AdBlue-Mangel: Transport-Branche befürchtet leere Regale

Fahrer-Mangel, hohe Treibstoffkosten, Lieferprobleme bei vielen Produkten: Logistikunternehmer sind aktuell nicht zu beneiden. Jetzt droht infolge der Gaskrise auch noch der Abgasreinigungsstoff AdBlue knapp zu werden – mit gravierenden Folgen.

7.000 Liter – so viel AdBlue hat Georg Mayer, Transportunternehmer aus Maxhütte-Haidhof im Landkreis Schwandorf, aktuell noch im Tank. Höchstens vier Wochen würde das im Notfall reichen, um die rund 30 Lkw des Familienunternehmens noch betanken zu können. Geht das AdBlue aus, müssten die Sattelschlepper stillstehen.

AdBlue zur Abgasreinigung

Moderne Lkw verwenden AdBlue zur Abgasreinigung, um den Stickoxid-Ausstoß zu verringern. Geht das AdBlue im Tank zur Neige, wird die Motorleistung um ein Viertel verringert, sagt Mayer. Wird dann immer noch nicht nachgetankt, werden die Maschinen auf eine Höchstgeschwindigkeit von 20 km/h runtergeregelt. „Dann kann man nur noch zum nächsten Parkplatz fahren.“

Noch wird Mayers Betrieb mit dem Abgasreinigungsstoff beliefert, doch die Preise sind infolge der Gaskrise stark gestiegen. AdBlue wird vorwiegend von Düngemittel-Produzenten als Nebenprodukt hergestellt, welche enorm abhängig vom Erdgas sind.

Zahlte er vor der Krise teilweise nur 17 Cent für den Liter AdBlue, rechnet Mayers Lieferant momentan mit Preisen deutlich über einem Euro.
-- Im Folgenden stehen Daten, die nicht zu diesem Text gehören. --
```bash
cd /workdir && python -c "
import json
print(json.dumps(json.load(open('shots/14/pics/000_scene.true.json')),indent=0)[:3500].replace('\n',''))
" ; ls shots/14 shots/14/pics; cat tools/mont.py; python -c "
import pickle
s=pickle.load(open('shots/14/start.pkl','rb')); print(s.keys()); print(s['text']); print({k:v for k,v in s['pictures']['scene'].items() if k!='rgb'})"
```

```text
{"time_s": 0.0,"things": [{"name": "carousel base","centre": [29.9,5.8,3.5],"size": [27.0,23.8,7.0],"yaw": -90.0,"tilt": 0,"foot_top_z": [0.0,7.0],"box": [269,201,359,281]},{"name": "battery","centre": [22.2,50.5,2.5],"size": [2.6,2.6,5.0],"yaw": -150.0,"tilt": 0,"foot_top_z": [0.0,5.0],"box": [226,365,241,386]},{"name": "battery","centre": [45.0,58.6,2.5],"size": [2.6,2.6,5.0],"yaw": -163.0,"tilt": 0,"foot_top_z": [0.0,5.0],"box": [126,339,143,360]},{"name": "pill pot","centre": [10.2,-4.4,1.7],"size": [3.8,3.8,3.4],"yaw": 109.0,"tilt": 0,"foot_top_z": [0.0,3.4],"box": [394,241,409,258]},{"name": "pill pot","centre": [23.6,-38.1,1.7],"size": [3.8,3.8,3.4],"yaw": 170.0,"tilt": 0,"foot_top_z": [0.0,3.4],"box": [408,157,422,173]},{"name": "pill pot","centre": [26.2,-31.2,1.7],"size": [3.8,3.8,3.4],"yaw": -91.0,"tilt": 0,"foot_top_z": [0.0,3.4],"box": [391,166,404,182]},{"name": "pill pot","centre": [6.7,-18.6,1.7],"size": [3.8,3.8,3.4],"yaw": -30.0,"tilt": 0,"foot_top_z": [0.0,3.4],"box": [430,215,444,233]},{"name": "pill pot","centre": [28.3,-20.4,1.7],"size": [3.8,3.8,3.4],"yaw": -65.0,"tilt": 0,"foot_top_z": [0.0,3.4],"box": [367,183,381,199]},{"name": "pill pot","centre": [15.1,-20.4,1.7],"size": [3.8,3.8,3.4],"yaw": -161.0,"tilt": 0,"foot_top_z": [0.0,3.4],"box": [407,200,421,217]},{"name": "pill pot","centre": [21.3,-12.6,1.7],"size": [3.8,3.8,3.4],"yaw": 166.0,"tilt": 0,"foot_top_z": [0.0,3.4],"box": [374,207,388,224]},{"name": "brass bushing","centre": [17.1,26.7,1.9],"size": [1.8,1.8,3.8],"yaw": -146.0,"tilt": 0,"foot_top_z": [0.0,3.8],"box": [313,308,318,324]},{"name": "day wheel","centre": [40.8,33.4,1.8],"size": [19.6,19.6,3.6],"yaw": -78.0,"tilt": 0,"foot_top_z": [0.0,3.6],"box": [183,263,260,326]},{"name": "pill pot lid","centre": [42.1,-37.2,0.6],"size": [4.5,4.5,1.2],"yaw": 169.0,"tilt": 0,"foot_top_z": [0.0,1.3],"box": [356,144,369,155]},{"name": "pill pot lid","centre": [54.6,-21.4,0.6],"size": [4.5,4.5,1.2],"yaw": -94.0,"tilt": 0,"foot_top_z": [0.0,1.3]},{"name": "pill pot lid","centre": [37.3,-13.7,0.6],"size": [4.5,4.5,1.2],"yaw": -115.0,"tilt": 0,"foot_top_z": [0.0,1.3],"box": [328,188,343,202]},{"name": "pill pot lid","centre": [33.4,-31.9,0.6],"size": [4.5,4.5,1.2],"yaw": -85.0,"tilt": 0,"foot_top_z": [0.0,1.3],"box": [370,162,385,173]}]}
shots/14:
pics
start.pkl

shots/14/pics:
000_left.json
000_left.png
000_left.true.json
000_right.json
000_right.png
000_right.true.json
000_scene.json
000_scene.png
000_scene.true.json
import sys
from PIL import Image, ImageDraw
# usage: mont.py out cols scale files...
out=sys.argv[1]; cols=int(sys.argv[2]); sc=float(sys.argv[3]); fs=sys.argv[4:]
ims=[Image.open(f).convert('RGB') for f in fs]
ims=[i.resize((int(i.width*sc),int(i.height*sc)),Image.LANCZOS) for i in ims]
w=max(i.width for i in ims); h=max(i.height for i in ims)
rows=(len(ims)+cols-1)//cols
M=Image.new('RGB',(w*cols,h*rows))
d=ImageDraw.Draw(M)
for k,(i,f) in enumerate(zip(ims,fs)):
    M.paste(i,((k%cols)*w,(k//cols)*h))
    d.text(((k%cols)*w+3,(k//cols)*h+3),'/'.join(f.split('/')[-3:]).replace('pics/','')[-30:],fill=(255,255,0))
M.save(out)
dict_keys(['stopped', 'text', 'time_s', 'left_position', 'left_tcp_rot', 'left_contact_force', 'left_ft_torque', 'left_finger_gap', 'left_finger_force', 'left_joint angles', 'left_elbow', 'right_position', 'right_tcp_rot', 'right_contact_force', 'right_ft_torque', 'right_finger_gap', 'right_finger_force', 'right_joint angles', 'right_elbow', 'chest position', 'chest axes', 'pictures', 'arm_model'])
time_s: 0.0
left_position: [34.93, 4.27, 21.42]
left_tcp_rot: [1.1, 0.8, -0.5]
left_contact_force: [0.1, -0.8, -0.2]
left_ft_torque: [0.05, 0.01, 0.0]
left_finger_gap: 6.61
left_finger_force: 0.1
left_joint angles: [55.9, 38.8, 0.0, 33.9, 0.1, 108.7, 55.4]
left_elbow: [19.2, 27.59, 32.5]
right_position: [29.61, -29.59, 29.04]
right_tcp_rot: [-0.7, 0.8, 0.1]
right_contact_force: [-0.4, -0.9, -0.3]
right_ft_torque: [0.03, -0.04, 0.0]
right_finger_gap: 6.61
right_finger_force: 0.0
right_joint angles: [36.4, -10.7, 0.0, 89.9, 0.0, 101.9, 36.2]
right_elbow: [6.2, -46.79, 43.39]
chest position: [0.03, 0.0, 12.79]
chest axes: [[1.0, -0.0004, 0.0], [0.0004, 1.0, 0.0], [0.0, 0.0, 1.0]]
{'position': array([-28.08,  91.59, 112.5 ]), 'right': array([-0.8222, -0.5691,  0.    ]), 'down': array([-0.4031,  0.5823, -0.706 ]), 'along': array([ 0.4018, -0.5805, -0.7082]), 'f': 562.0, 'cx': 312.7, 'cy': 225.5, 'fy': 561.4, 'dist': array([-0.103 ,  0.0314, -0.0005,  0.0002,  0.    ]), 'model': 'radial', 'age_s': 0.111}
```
Langfristige Preiszusagen werden schon länger nicht mehr gemacht. „Mein Lieferant sagt, er nimmt noch Bestellungen ab dem 1. September an, aber er kann uns nicht zusichern, ob wir beliefert werden und in welchen Mengen“, sagt Mayer.

Produktion wegen hoher Gaskosten bereits gedrosselt

Die Lage sei ernst, so Mayer: Mehrere europäische Hersteller haben wegen den gestiegenen Gaspreise die AdBlue-Produktion bereits gedrosselt. Einer der größten Produzenten Deutschlands, SKW Piesteritz in Sachsen-Anhalt, hat bereits angekündigt, wegen der hohen Preise und der Gasumlage im Oktober die Produktion stoppen zu müssen, wenn das Unternehmen keine Hilfe bekommt.

Die Folge eines großflächigen Lieferstopps: In Deutschland könnte kaum noch ein Sattelschlepper fahren. Firmen, Tankstellen und Supermärkte bekämen große Lieferprobleme. „Wenn die Lkw nicht mehr fahren, bricht das alles zusammen. Es steht die gesamte Wirtschaft“, sagt Mayer.

Vor ähnlichen Problemen stünden dann auch Kraftwerksbetreiber wie das Müllkraftwerk Schwandorf, die Ammoniakwasser zur Abgasreinigung einsetzen. Im Ernstfall müssten die Kraftwerke entweder abgeschaltet oder der Ausstoß deutlich dreckigerer Abgase von der Politik erlaubt werden.

Mehr Abgase oder stehende Lkw

Sollte kein AdBlue mehr verfügbar sein, stünde auch bei den Transportfahrzeugen eine solche Entscheidung an. Entweder bricht der Warentransport zusammen oder die Politik erlaubt ein Umprogrammieren der Lkw, damit diese auch ohne die Abgasreinigung weiterfahren können. Das würde aber die Umwelt stark belasten. Ein Dilemma.

Alternative Antriebe derzeit keine Lösung

Eine andere Möglichkeit wären dann zwar auch Lastkraftwagen mit alternativen Antrieben, doch von diesen gibt es noch viel zu wenige. Georg Mayer hat auf seinem Hof sogar vier Lkw stehen, die mit Flüssiggas betankt werden. Er hatte sie ursprünglich angeschafft, um seine CO2-Emissionen zu senken. Nur leider fehlen aktuell die Nummernschilder.

Wegen der enorm gestiegenen Gaspreise lohnt es sich für Mayer derzeit nicht, die Fahrzeuge einzusetzen. Er hat sie deshalb abgemeldet. Sollte es zu einem großflächigen AdBlue-Lieferstopp kommen, wird er sie vielleicht doch wieder zulassen. „Wenn die Diesel-Fahrzeuge alle stehen, ist vielleicht jemand bereit, die hohen Kosten zu zahlen“, sagt Mayer.